How to Create an Ideal Client Buyer Persona in 4 Steps: Your Key to Unlocking the Power of Developing Good Ideal Client Buyer Personas

Buyer personas – also known as buyer profiles or marketing personas – can provide key insights about your ideal client(s). While a well-developed buyer persona can help you dial into the phrasing, topics and tone that are most compelling to your ideal client, it can also be pivotal to:

• Effectively targeting different segments of your ideal client base
• Delivering the right message to a specific ideal client at the right time – and in the right forum (whether that be via email, social media posts, blog posts, etc.)
• Connecting with more ideal clients online and making your brand  as memorable as possible to them
• Seeing more of your prospects turn into new ideal clients.

Whether you’re developing buyer personas for the first time – or it’s time to refresh your personas, this useful guide can help. It uncovers and clearly explains the essential steps to take in order to create an ideal client buyer persona – and how to use this information to generate better campaigns (and more profits) for your business.

The Case for Developing Ideal Client Personas

Before we break down the steps to creating ideal client personas, first, we want to back up the case for precisely why ideal client buyer personas are so important – and just how they can help you gain more attention, authority and leads for your business online.

• Essentially, buyer personas can personalize the ideal client, enhancing your (and your team’s) ability to:
• Identify with the ideal client and better understand his or her needs, challenges, interests, habits, and goals
• Locate the ideal client online and make sure your message is getting out in front of them

Use the right language and platforms to deliver your message so it has the best chances of standing out from the noise online and being memorable.

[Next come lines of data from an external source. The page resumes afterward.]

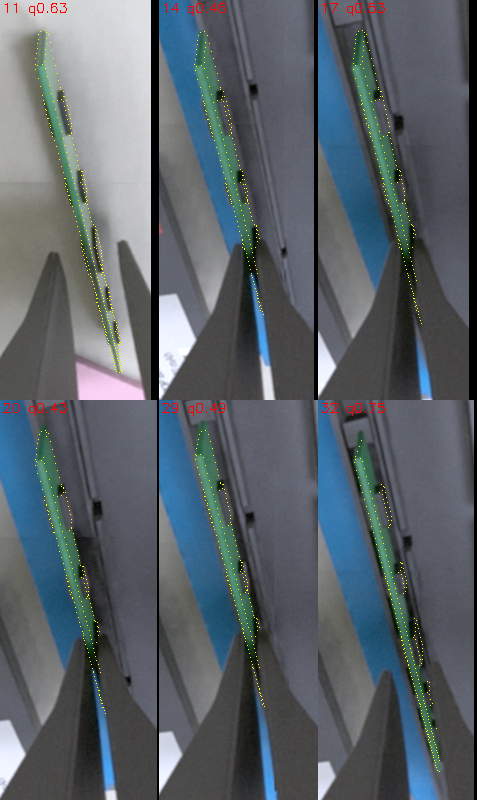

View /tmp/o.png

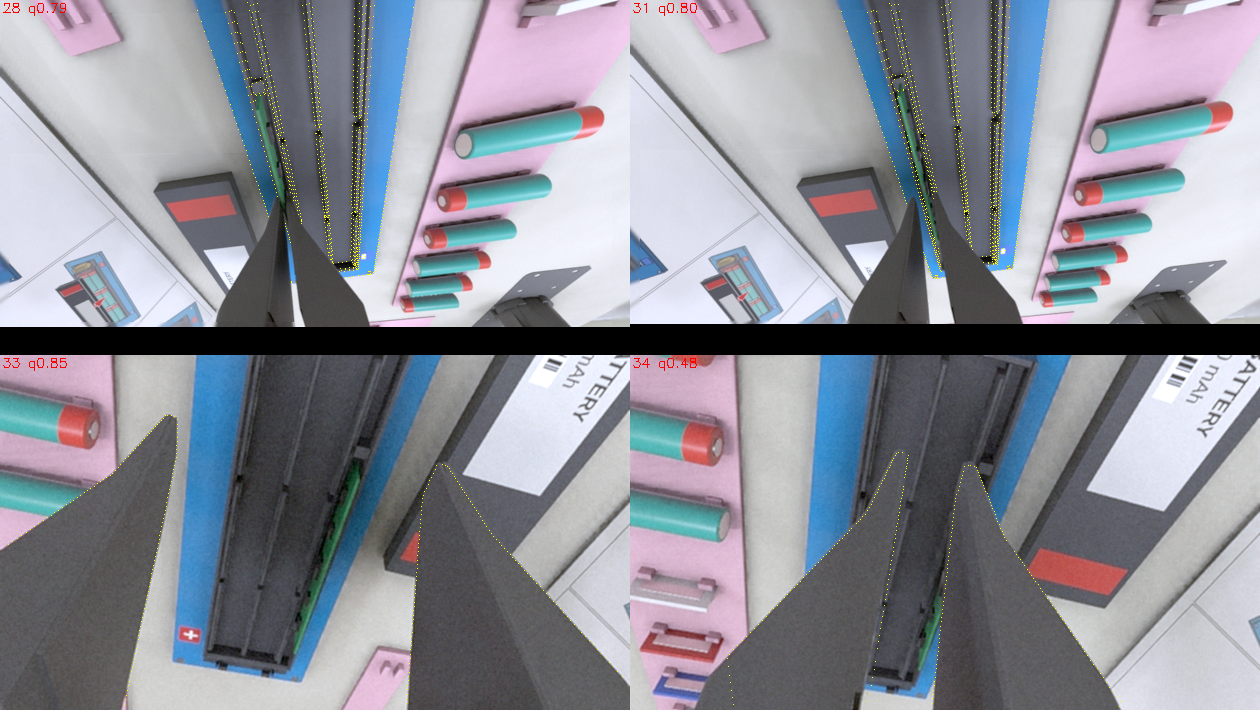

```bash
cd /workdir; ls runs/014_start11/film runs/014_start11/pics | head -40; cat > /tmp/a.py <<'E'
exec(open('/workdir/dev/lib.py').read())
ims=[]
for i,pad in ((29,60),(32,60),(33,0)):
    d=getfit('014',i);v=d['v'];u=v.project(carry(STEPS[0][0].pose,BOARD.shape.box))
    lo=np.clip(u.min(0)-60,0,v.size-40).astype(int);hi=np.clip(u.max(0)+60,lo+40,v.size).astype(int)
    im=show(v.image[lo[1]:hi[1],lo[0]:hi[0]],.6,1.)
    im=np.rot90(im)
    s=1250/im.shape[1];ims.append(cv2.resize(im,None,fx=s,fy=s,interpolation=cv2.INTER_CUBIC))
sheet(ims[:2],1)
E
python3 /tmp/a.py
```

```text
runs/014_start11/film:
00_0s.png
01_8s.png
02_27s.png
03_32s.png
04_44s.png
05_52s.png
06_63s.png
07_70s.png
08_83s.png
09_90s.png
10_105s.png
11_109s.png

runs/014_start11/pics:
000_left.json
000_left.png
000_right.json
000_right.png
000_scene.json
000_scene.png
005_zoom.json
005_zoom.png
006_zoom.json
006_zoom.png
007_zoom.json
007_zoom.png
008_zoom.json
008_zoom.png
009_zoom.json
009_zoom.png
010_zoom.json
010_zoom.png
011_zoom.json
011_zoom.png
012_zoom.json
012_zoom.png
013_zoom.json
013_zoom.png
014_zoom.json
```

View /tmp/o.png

In other words, the right buyer personas can help you and your team jump inside the minds of your ideal clients. And that can be key to shaping your content, social media posts and other digital marketing efforts so they are as effective as possible at engaging your ideal clients and getting them to respond to your call(s)-to-action.

4 Steps to Developing Ideal Client Personas

Step 1: Start by Gathering Data

The initial step to building a buyer persona for your ideal client is the data-gathering process. This can happen in any number of ways, with some of the most efficient routes being to:

• Conduct surveys on current and prospective clients – Ask your current and prospective clients to take a survey and answer some basic demographic questions about themselves, as well as questions about their online habits (more on this below). It’s usually a good idea to provide an “anonymous” option (so people’s names are not associated with their answers); offer an upfront promise to not sell or share responses; and offer some raffle or gift for participating in order to get better results (and more helpful, thoughtful responses).

• Analyze the data for your current leads – Check out the demographics data for your current leads and try to find any prevailing trends. You may even want to take this a step further by adding some specific demographic questions to your lead intake form (so that you have more data to evaluate lead base and ideal client).

• Talk to your sales team – Ask your sales staff about the trends they have noticed when it comes to prospects and current clients. Their feedback can reveal some interesting new insights, especially when it comes to psychographics, as well as the concerns and the online habits, of your prospective and current clients.

• Use some tools to conduct market research – There are various tools (many of which are available for free!) that you can use to conduct market research about your ideal client and start gathering more specific details about them (like gender, age range, occupation, online shopping habits, social media habits, etc.). While we shared a number of useful research tools in one of our latest Weekly Authorities (available here), some of our top choices included:

Social Mention, which monitors mentions of your brand in more than 100 social media platforms
Google’s Marketer’s Almanac, which provides insights regarding consumer trends around key moments (like holidays or sporting events) throughout the year.




Step 2: Ask the Right Questions to Get Useful Answers

Here are the top 25 questions to ask (or use tools to find the answers for) when creating buyer personas for your ideal clients. We’ve broken these down into 3 primary categories: personal questions, job-related questions, and online use-related questions.

Personal Questions

1. What is your age and gender?
2. What language(s) do you speak? (Follow up: If you speak more than one language, what is the primary language spoken in your home?)
3. What is your marital status?
4. Where do you live?
5. Do you have children? (Follow up: How many? What are their ages?)
6. What is your level of education? (Follow up: Where did you attend school? What degree(s) have you earned?)
7. What are your hobbies (i.e., activities you enjoy in your free time)?
8. What challenges do you face or deal with in your day-to-day personal life?
9. How do you prefer to be contacted by a business when you’re interested in getting more information from it (via phone, email, text, social media or some other forum)?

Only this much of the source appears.